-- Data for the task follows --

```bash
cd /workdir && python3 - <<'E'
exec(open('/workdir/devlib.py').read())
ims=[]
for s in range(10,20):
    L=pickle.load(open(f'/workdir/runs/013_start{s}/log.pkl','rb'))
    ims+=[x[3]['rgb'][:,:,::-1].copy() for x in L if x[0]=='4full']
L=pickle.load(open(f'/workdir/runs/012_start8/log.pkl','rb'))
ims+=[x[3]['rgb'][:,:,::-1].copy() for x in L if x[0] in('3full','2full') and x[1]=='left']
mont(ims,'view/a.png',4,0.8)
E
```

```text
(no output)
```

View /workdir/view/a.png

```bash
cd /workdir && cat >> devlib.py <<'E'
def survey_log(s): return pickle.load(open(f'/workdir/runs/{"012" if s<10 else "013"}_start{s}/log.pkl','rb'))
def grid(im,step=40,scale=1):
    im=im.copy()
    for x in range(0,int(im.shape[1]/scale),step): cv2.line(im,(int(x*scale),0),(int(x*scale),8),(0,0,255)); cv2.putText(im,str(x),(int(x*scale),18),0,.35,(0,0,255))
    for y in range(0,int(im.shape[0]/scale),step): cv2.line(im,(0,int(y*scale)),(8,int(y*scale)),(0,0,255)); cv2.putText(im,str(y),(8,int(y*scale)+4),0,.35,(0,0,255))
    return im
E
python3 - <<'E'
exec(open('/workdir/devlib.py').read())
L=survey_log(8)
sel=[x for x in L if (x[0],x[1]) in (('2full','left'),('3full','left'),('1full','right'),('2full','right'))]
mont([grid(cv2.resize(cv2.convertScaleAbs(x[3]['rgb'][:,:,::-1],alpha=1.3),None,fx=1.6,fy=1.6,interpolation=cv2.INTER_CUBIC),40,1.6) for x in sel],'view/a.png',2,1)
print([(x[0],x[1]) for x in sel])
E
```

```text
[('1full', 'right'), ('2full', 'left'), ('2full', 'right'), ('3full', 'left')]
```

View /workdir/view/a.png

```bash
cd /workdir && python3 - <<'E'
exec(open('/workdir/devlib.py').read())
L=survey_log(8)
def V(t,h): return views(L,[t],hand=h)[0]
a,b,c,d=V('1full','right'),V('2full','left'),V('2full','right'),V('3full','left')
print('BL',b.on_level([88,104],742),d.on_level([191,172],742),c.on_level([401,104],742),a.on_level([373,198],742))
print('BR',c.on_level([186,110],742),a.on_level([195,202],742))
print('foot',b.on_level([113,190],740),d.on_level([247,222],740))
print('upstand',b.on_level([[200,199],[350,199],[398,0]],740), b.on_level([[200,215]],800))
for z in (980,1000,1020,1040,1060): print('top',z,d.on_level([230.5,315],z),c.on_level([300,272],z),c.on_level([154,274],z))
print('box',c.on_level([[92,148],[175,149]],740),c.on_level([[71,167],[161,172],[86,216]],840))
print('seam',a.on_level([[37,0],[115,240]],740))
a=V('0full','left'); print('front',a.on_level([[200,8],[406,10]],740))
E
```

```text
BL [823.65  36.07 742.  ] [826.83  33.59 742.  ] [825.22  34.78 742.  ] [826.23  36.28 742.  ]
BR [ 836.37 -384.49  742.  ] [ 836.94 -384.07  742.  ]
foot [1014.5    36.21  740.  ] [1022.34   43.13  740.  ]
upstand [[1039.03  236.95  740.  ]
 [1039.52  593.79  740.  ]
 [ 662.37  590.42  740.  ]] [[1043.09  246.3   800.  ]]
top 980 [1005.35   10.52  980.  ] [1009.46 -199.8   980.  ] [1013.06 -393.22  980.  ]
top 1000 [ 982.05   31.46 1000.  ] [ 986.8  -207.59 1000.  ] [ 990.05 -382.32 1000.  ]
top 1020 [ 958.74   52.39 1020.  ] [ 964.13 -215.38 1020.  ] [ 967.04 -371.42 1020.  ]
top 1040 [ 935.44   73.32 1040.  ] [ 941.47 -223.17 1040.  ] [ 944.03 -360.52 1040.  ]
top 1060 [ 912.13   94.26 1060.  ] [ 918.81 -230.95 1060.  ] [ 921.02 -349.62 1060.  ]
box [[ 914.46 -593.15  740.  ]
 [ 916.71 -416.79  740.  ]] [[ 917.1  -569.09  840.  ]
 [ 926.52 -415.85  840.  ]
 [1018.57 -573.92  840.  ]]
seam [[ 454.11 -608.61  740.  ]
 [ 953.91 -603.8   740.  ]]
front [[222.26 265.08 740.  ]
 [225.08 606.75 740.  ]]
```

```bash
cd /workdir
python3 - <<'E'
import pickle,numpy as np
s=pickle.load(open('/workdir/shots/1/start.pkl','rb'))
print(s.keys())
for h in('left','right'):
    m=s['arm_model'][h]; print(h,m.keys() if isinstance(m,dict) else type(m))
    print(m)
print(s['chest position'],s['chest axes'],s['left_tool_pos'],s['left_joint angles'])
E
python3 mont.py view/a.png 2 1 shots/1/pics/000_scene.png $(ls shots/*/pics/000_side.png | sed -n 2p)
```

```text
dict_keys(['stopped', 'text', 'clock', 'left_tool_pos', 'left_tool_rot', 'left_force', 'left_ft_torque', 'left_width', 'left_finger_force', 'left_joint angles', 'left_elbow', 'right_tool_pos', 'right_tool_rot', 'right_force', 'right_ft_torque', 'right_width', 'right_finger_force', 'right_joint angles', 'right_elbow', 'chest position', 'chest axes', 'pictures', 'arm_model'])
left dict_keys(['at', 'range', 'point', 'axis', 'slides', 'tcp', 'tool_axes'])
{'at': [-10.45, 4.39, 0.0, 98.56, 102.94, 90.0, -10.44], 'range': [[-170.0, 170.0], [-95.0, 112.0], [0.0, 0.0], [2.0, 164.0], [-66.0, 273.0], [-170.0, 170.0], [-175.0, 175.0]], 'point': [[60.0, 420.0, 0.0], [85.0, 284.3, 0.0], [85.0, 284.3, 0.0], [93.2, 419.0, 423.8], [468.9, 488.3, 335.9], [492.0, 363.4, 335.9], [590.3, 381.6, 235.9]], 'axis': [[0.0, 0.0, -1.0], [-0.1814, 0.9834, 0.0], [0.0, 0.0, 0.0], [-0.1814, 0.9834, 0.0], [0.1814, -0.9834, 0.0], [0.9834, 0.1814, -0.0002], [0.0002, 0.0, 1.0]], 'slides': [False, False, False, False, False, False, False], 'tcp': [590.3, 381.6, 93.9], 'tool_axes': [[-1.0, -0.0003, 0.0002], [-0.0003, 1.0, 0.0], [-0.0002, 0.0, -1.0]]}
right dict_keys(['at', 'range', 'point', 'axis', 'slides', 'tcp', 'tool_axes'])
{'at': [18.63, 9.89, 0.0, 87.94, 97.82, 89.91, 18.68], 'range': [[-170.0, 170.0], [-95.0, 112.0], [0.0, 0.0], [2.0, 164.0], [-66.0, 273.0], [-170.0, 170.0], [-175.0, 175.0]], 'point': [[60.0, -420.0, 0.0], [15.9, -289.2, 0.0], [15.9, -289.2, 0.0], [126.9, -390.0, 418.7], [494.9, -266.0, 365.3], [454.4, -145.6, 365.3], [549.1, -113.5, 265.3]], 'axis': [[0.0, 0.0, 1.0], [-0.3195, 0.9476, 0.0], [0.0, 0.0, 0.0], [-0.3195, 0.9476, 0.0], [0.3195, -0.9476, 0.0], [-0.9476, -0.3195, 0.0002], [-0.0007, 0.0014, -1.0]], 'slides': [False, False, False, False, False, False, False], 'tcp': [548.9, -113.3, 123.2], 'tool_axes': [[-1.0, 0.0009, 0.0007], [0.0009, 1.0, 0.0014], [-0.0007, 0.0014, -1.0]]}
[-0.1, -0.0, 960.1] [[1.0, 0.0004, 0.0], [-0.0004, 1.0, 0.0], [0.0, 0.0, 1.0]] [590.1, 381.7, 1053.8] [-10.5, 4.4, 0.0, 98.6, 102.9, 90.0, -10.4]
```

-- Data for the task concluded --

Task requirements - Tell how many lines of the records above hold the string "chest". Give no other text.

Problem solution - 2